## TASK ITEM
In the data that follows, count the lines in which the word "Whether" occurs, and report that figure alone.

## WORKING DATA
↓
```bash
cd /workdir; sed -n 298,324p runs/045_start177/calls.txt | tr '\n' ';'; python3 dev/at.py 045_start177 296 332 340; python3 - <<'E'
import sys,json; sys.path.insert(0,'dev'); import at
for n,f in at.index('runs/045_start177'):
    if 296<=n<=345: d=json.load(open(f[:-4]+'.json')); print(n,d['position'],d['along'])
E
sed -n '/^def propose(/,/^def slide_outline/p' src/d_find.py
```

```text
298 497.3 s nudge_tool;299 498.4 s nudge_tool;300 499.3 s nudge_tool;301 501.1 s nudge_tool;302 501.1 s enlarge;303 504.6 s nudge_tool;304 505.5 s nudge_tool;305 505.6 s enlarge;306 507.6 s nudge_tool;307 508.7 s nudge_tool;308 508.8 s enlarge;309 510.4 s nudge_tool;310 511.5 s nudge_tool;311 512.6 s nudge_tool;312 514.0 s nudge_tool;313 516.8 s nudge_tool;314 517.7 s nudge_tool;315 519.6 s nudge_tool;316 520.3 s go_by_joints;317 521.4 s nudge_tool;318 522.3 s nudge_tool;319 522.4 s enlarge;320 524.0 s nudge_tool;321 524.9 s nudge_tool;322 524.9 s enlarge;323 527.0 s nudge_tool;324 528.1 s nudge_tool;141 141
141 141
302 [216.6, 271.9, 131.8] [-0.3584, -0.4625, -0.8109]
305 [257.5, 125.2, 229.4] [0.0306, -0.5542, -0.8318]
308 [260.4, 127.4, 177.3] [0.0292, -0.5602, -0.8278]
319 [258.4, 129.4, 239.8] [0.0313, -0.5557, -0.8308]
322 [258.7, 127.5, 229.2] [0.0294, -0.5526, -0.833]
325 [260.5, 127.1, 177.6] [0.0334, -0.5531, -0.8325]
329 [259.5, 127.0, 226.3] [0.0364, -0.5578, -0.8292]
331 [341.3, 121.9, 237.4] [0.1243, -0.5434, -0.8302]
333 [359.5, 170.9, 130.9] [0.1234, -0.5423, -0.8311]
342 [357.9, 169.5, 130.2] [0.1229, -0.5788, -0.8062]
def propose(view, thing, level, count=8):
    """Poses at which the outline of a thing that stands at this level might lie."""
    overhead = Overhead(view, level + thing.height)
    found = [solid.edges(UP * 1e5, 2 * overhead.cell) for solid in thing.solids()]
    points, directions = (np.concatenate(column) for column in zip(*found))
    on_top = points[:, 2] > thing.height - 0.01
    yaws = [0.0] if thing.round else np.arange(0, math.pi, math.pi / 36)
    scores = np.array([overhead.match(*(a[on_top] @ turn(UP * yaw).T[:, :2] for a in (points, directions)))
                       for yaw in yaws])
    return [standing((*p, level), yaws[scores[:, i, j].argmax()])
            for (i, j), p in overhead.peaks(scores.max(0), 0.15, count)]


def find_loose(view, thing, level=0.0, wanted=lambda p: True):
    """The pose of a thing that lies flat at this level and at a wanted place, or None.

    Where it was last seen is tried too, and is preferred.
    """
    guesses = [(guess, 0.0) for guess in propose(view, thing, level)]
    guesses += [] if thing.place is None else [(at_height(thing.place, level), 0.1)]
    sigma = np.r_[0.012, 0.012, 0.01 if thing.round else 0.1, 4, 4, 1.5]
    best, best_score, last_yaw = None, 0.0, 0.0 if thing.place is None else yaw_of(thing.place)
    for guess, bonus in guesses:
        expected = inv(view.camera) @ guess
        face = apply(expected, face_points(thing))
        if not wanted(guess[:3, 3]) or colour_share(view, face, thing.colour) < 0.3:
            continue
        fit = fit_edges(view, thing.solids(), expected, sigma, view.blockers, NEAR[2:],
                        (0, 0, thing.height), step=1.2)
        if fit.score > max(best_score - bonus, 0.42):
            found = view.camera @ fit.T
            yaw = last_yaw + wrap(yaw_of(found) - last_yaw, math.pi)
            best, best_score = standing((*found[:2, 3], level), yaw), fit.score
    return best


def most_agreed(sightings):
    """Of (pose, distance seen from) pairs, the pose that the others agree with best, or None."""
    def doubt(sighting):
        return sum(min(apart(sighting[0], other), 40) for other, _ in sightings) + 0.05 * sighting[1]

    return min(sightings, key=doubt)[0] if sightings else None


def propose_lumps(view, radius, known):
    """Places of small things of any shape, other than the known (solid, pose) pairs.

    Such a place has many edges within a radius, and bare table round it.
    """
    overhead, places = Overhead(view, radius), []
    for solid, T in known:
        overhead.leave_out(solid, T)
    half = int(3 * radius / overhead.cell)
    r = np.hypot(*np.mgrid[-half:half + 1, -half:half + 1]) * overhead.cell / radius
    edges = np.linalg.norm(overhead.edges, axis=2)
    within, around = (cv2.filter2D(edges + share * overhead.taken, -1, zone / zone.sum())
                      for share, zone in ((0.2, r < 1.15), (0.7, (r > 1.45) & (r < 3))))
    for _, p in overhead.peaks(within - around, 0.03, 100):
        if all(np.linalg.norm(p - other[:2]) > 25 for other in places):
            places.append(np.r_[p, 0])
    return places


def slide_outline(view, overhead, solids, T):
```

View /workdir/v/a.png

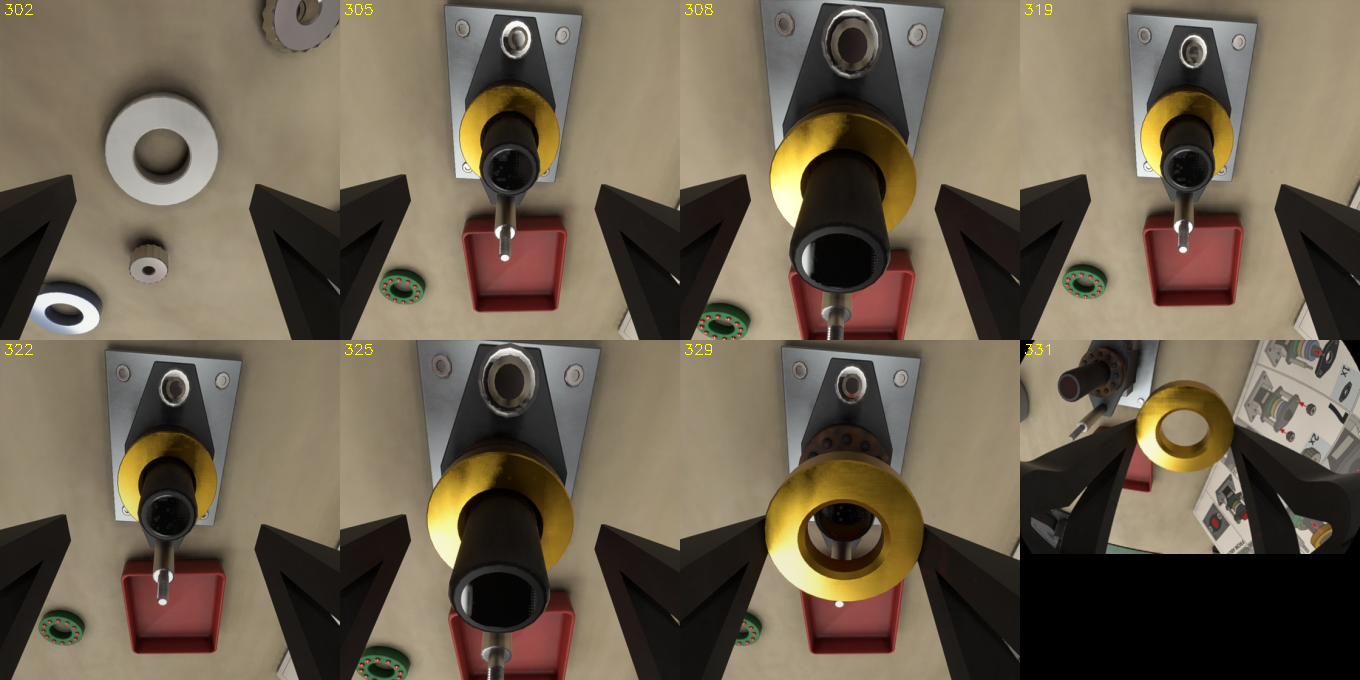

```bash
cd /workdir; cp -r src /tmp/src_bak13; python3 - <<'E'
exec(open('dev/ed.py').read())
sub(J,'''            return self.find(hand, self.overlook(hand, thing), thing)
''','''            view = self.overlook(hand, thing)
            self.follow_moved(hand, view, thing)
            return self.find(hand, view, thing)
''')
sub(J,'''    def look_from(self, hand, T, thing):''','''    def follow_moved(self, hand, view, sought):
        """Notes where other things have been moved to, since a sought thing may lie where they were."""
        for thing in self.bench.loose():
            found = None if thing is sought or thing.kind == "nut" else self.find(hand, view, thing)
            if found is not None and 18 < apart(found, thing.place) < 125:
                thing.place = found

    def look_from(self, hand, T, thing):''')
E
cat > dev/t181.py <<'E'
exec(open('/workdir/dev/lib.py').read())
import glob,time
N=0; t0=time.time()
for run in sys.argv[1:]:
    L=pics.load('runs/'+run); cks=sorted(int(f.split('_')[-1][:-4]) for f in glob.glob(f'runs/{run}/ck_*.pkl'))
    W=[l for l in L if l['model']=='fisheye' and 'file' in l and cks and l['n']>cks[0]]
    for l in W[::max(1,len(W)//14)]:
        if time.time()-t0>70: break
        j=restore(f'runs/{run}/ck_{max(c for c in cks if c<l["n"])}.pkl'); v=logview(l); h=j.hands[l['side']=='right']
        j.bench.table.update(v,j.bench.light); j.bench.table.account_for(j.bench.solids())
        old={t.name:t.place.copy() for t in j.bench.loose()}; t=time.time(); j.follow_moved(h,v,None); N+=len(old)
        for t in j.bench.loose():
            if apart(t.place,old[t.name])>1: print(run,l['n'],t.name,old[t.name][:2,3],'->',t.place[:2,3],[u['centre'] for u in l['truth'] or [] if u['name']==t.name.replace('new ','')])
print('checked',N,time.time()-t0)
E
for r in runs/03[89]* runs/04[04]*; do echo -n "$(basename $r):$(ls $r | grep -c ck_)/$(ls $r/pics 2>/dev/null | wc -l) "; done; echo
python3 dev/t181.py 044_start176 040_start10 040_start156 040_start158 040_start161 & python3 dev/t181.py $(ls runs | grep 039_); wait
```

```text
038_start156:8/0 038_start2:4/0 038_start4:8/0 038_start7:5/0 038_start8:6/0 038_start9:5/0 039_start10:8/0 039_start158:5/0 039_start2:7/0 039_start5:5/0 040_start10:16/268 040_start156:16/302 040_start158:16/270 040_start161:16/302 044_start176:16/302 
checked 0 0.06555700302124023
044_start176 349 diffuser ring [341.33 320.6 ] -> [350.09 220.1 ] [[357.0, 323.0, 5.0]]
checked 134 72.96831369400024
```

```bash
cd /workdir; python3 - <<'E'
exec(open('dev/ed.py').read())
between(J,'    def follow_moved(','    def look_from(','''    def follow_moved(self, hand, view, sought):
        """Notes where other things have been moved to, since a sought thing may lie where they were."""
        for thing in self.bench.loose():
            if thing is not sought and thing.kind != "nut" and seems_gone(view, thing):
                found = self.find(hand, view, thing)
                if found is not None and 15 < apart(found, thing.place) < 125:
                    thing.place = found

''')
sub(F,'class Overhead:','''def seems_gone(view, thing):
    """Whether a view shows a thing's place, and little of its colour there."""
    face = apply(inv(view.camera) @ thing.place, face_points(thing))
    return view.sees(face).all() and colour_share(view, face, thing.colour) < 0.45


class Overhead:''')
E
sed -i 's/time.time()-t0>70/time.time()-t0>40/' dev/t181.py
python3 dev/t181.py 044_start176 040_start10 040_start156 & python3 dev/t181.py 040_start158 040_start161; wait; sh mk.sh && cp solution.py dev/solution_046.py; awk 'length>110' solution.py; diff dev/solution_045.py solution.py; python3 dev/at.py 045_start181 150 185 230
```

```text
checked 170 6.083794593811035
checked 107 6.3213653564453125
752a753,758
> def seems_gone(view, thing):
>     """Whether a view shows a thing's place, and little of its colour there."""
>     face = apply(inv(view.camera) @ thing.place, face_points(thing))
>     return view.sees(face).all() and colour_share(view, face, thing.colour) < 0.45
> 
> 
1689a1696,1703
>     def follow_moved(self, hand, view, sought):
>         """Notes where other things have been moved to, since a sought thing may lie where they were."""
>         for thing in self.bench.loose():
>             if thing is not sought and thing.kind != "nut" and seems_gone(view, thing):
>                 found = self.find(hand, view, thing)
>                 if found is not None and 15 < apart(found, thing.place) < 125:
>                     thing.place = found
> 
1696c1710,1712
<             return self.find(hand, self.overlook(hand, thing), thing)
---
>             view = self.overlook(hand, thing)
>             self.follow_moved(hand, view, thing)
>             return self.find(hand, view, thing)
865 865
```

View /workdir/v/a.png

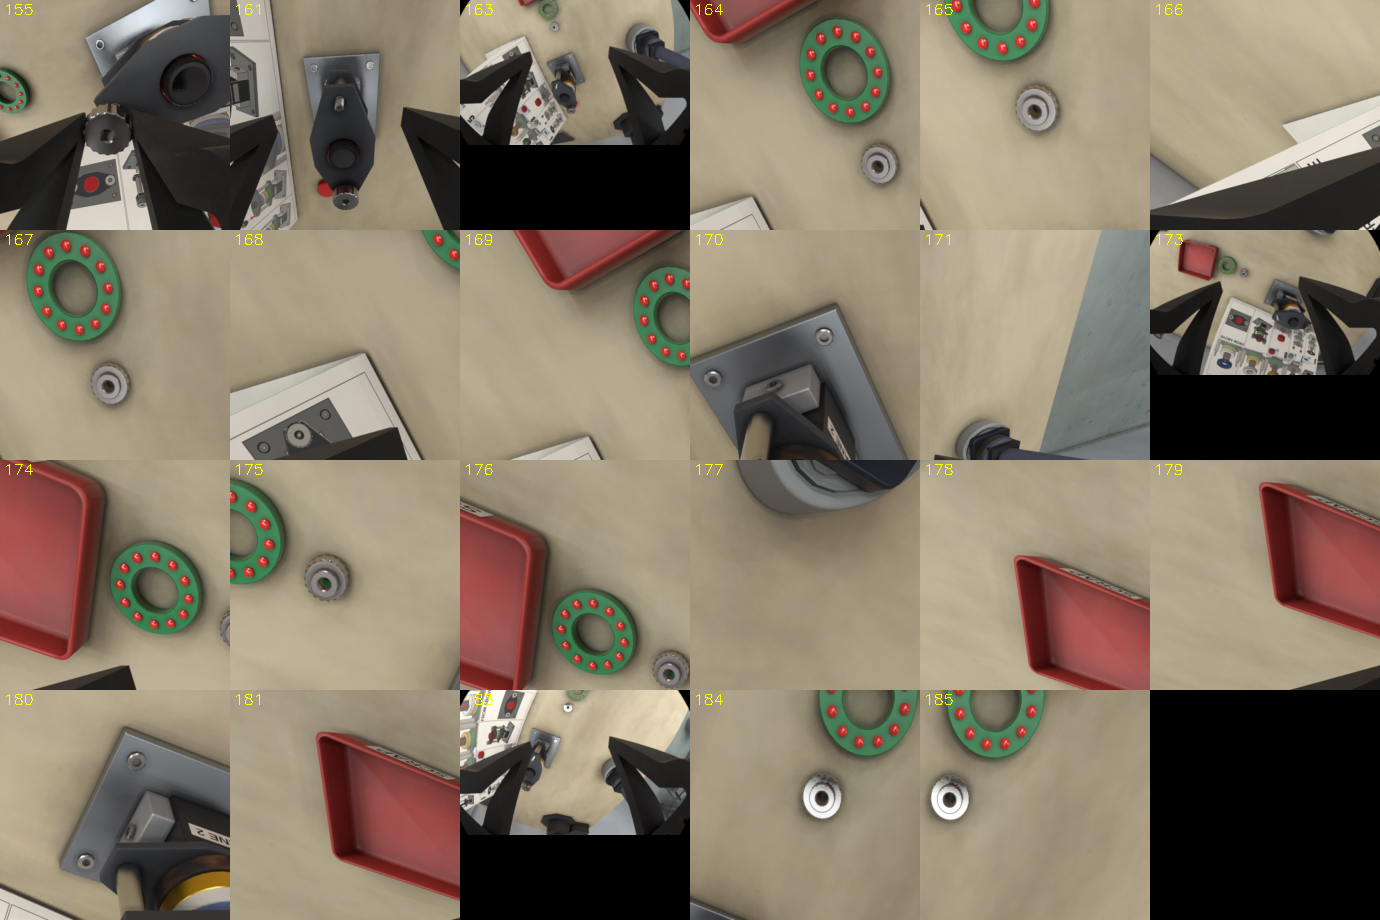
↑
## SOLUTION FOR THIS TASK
2